When all the clocks have stopped

issue 11 November 2006

A great many unspeakable things happen in the course of Cormac McCarthy’s brilliant, distressing new novel. But the worst, the most unspeakable, has already taken place. We are not told precisely what that thing was. McCarthy is content to leave it ill-defined (‘a dull rose glow in the window-glass’ at 1.17am, when the clocks stopped forever), since his story gains its charge from a narrow focus on the desperate efforts of a man and his son to stay alive. But it quickly becomes clear that the two are living in the aftermath of a nuclear cataclysm.

By now, years after the event, the earth is a cruel parody of its former self. Nothing grows, the air tastes of ash, the ground itself has been ‘cauterised’. ‘The banished sun circles the earth like a grieving mother with a lamp.’

McCarthy describes the overall human situation in just a few scattered paragraphs. From these we learn that there are relatively few survivors. Food has all but run out. Lawless gangs roam the countryside carrying chains fitted with ‘every manner of bludgeon’, pillaging, raping, murdering.
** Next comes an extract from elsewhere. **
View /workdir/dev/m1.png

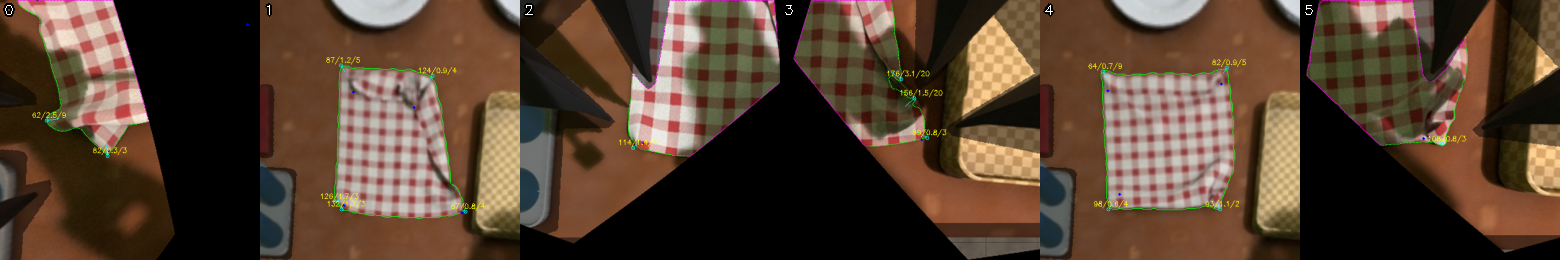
They keep slaves and catamites. Cannibalism is rife. Things, in short, could not be worse.

The prose has a condensed, crunching, rhythmic feel, like footfall on gravel. This exactly suits the tenor of the story, which contracts around the relationship between the boy and his father. The two are constantly on the move. The boy, who was born just days after the cataclysm, has ‘great staring eyes’ and ‘candle-coloured skin’. He is alarmingly thin. In response to one particularly horrific encounter, the man has to watch him ‘doing his little dance of terror’, and the image is difficult to push away.

The father himself coughs blood. We watch him holding the shivering boy in the ‘cold autistic dark’, counting ‘each frail breath in the blackness’.